Staff Review/ Lost is Found

Cornerhouse Digital Reporter Joe Tyrell explores our current exhibition…

The curation of a group exhibition is something that I, and I’d imagine many people, rarely think about. Having walked around a gallery, we are left with individual artworks that stand out, perhaps because we found them aesthetically appealing, or because they made us think about a wider picture, but it’s not often that we consider how and why those particular pieces of art are there, together.

Lost is Found, the new exhibition in Gallery 1 at Cornerhouse, makes it an impossible question to ignore. Whilst the artist’s works are each captivating in their own individual sense, it is within the exhibition that they seem to have found their true identity.

What makes Lost is Found most remarkable is the fact that the team behind it are all under twenty; a group of young people from Greater Manchester who have been given free reign to select and bring together the work of nine different artists from the North of England as part of the Creative Stars programme. Their response is one of noticeable maturity which makes for fascinating viewing.

The exhibition team initially set out on their search with little idea of what their show should include or communicate, but this soon changed, according to curator Neetu Roy. Although most had an initial instinct about the work that they liked, repeating themes soon emerged, leading to a diverse selection combined with the common threads of identity and transformation.

For example, Mark Beecroft’s three untitled works are wooden coat hangers reconfigured into new linear forms. This reconstruction (or deconstruction) brings with it a new life and narrative to the previously prosaic object. The same is true for Andrea Booker’s Spilt Milk. These two words are spelt out on the wall in iron lettering that has been found at a dilapidated Manchester factory, expressing a new significance and energy through their reincarnation, whilst also leading us to question the original origin when taken out of context. The notion of authorship that this infers is also key to Jon Barraclough. His two graphite drawings, from the Everything and Nothing series, are highly textured yet somewhat ethereal; depicting visually abstract shapes whose content is to be decided on by the onlooker.

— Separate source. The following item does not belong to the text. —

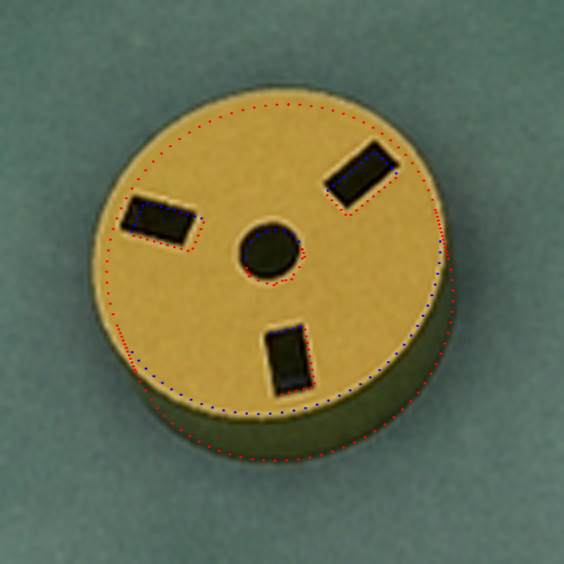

An element of craft is noticeable throughout, with Eileen O’ Rourke sewing patterns from human hair, and Emily Speed casting fragile eggs from plaster, both of whom create works that, either through the medium or the final object, suggest a transiency and fragility that is unavoidable and perhaps extremely necessary in an exhibition that is dealing with past lives and future identities.

As Alistair Howard (also one of the curators) quite rightly says, discerning the themes of such conceptual artwork can at times be a dubious task. Yet it is something that the Creative Stars team has done with great dexterity in order to create a show in which every piece shares such a great affinity, leading us as the viewer to question not only the histories and identities of the artists and their work, but also of ourselves.

Lost is Found continues in Gallery 1 until Sun 19 Feb 2012. The Galleries are open Tue – Sun and are free to visit. Do pop in and take a look for yourself.